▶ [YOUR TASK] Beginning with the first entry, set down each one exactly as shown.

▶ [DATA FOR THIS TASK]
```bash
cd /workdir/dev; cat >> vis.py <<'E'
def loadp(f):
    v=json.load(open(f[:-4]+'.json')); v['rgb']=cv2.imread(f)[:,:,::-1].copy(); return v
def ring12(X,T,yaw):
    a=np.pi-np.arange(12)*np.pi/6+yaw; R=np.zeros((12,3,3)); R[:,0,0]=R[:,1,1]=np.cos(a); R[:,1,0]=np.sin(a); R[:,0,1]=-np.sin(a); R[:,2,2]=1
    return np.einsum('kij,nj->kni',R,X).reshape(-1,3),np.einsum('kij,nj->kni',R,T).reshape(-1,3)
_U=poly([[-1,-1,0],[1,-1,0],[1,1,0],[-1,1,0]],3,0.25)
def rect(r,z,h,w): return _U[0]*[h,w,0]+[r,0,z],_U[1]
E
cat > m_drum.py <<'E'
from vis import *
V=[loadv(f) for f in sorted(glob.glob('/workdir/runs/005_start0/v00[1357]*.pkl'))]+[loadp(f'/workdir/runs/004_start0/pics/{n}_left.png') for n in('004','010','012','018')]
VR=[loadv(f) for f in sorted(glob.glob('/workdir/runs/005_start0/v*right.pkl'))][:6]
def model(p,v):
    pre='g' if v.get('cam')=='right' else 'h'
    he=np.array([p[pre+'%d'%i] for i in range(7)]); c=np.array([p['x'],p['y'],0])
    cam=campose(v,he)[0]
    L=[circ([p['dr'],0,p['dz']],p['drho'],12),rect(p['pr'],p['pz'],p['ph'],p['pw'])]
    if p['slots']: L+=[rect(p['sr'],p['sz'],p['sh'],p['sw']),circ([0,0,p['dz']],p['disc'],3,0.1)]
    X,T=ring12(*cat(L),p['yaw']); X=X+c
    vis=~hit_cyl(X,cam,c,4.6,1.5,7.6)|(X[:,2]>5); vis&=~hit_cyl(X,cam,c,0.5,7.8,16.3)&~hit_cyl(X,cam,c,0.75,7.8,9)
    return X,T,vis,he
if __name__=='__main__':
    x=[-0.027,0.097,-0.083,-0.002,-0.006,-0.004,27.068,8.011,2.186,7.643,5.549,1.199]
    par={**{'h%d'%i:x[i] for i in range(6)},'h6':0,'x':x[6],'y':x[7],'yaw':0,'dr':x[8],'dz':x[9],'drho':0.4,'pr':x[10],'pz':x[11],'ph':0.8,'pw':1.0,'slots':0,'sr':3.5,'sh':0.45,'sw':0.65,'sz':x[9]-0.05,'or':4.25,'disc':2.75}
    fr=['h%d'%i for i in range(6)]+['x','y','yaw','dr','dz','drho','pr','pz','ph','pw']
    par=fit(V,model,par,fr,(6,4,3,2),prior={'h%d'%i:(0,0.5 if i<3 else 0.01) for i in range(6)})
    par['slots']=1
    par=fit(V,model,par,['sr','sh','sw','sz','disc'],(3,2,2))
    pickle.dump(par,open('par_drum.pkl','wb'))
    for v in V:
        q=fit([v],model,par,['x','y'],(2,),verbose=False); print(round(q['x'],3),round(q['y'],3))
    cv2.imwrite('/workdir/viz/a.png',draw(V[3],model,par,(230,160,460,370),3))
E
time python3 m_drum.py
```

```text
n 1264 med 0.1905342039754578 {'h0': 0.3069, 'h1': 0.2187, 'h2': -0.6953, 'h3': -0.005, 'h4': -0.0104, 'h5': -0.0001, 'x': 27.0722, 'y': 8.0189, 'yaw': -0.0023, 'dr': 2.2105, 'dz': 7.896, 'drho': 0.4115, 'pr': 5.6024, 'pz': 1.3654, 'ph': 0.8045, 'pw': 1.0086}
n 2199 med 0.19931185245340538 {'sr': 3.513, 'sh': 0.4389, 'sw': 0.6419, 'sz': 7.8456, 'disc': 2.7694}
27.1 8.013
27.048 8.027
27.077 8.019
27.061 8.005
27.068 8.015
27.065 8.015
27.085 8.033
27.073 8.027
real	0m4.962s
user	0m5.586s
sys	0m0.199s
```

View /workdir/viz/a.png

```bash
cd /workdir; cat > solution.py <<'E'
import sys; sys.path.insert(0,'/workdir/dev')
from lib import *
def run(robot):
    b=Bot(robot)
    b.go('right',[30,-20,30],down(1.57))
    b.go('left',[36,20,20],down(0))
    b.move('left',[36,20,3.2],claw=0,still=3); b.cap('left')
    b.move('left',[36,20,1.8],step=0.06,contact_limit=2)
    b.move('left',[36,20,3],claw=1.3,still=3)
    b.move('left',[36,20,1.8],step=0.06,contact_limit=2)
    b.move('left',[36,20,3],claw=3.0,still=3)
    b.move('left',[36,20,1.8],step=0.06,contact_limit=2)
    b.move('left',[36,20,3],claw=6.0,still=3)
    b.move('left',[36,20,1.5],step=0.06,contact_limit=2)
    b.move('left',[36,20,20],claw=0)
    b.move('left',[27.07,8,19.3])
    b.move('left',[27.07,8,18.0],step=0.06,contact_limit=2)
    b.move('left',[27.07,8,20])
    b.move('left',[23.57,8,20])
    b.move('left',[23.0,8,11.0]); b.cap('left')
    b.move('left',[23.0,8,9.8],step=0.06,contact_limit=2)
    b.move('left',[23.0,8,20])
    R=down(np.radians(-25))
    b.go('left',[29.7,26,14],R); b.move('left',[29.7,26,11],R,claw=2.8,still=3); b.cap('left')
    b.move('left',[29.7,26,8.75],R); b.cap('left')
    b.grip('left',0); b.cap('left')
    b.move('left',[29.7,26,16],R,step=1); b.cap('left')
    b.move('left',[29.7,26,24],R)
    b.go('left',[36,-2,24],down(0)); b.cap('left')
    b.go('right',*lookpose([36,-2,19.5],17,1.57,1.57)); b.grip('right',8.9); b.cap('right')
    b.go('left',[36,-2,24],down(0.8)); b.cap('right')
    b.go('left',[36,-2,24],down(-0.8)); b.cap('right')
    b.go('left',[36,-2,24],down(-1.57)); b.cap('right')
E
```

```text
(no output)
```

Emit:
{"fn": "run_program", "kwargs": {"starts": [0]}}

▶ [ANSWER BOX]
```bash
cd /workdir/dev; cat >> vis.py <<'E'
def loadp(f):
    v=json.load(open(f[:-4]+'.json')); v['rgb']=cv2.imread(f)[:,:,::-1].copy(); return v
def ring12(X,T,yaw):
    a=np.pi-np.arange(12)*np.pi/6+yaw; R=np.zeros((12,3,3)); R[:,0,0]=R[:,1,1]=np.cos(a); R[:,1,0]=np.sin(a); R[:,0,1]=-np.sin(a); R[:,2,2]=1
    return np.einsum('kij,nj->kni',R,X).reshape(-1,3),np.einsum('kij,nj->kni',R,T).reshape(-1,3)
_U=poly([[-1,-1,0],[1,-1,0],[1,1,0],[-1,1,0]],3,0.25)
def rect(r,z,h,w): return _U[0]*[h,w,0]+[r,0,z],_U[1]
E
cat > m_drum.py <<'E'
from vis import *
V=[loadv(f) for f in sorted(glob.glob('/workdir/runs/005_start0/v00[1357]*.pkl'))]+[loadp(f'/workdir/runs/004_start0/pics/{n}_left.png') for n in('004','010','012','018')]
VR=[loadv(f) for f in sorted(glob.glob('/workdir/runs/005_start0/v*right.pkl'))][:6]
def model(p,v):
    pre='g' if v.get('cam')=='right' else 'h'
    he=np.array([p[pre+'%d'%i] for i in range(7)]); c=np.array([p['x'],p['y'],0])
    cam=campose(v,he)[0]
    L=[circ([p['dr'],0,p['dz']],p['drho'],12),rect(p['pr'],p['pz'],p['ph'],p['pw'])]
    if p['slots']: L+=[rect(p['sr'],p['sz'],p['sh'],p['sw']),circ([0,0,p['dz']],p['disc'],3,0.1)]
    X,T=ring12(*cat(L),p['yaw']); X=X+c
    vis=~hit_cyl(X,cam,c,4.6,1.5,7.6)|(X[:,2]>5); vis&=~hit_cyl(X,cam,c,0.5,7.8,16.3)&~hit_cyl(X,cam,c,0.75,7.8,9)
    return X,T,vis,he
if __name__=='__main__':
    x=[-0.027,0.097,-0.083,-0.002,-0.006,-0.004,27.068,8.011,2.186,7.643,5.549,1.199]
    par={**{'h%d'%i:x[i] for i in range(6)},'h6':0,'x':x[6],'y':x[7],'yaw':0,'dr':x[8],'dz':x[9],'drho':0.4,'pr':x[10],'pz':x[11],'ph':0.8,'pw':1.0,'slots':0,'sr':3.5,'sh':0.45,'sw':0.65,'sz':x[9]-0.05,'or':4.25,'disc':2.75}
    fr=['h%d'%i for i in range(6)]+['x','y','yaw','dr','dz','drho','pr','pz','ph','pw']
    par=fit(V,model,par,fr,(6,4,3,2),prior={'h%d'%i:(0,0.5 if i<3 else 0.01) for i in range(6)})
    par['slots']=1
    par=fit(V,model,par,['sr','sh','sw','sz','disc'],(3,2,2))
    pickle.dump(par,open('par_drum.pkl','wb'))
    for v in V:
        q=fit([v],model,par,['x','y'],(2,),verbose=False); print(round(q['x'],3),round(q['y'],3))
    cv2.imwrite('/workdir/viz/a.png',draw(V[3],model,par,(230,160,460,370),3))
E
time python3 m_drum.py
```

```text
n 1264 med 0.1905342039754578 {'h0': 0.3069, 'h1': 0.2187, 'h2': -0.6953, 'h3': -0.005, 'h4': -0.0104, 'h5': -0.0001, 'x': 27.0722, 'y': 8.0189, 'yaw': -0.0023, 'dr': 2.2105, 'dz': 7.896, 'drho': 0.4115, 'pr': 5.6024, 'pz': 1.3654, 'ph': 0.8045, 'pw': 1.0086}
n 2199 med 0.19931185245340538 {'sr': 3.513, 'sh': 0.4389, 'sw': 0.6419, 'sz': 7.8456, 'disc': 2.7694}
27.1 8.013
27.048 8.027
27.077 8.019
27.061 8.005
27.068 8.015
27.065 8.015
27.085 8.033
27.073 8.027
real	0m4.962s
user	0m5.586s
sys	0m0.199s
```

View /workdir/viz/a.png

```bash
cd /workdir; cat > solution.py <<'E'
import sys; sys.path.insert(0,'/workdir/dev')
from lib import *
def run(robot):
    b=Bot(robot)
    b.go('right',[30,-20,30],down(1.57))
    b.go('left',[36,20,20],down(0))
    b.move('left',[36,20,3.2],claw=0,still=3); b.cap('left')
    b.move('left',[36,20,1.8],step=0.06,contact_limit=2)
    b.move('left',[36,20,3],claw=1.3,still=3)
    b.move('left',[36,20,1.8],step=0.06,contact_limit=2)
    b.move('left',[36,20,3],claw=3.0,still=3)
    b.move('left',[36,20,1.8],step=0.06,contact_limit=2)
    b.move('left',[36,20,3],claw=6.0,still=3)
    b.move('left',[36,20,1.5],step=0.06,contact_limit=2)
    b.move('left',[36,20,20],claw=0)
    b.move('left',[27.07,8,19.3])
    b.move('left',[27.07,8,18.0],step=0.06,contact_limit=2)
    b.move('left',[27.07,8,20])
    b.move('left',[23.57,8,20])
    b.move('left',[23.0,8,11.0]); b.cap('left')
    b.move('left',[23.0,8,9.8],step=0.06,contact_limit=2)
    b.move('left',[23.0,8,20])
    R=down(np.radians(-25))
    b.go('left',[29.7,26,14],R); b.move('left',[29.7,26,11],R,claw=2.8,still=3); b.cap('left')
    b.move('left',[29.7,26,8.75],R); b.cap('left')
    b.grip('left',0); b.cap('left')
    b.move('left',[29.7,26,16],R,step=1); b.cap('left')
    b.move('left',[29.7,26,24],R)
    b.go('left',[36,-2,24],down(0)); b.cap('left')
    b.go('right',*lookpose([36,-2,19.5],17,1.57,1.57)); b.grip('right',8.9); b.cap('right')
    b.go('left',[36,-2,24],down(0.8)); b.cap('right')
    b.go('left',[36,-2,24],down(-0.8)); b.cap('right')
    b.go('left',[36,-2,24],down(-1.57)); b.cap('right')
E
```

```text
(no output)
```

Emit:
{"fn": "run_program", "kwargs": {"starts": [0]}}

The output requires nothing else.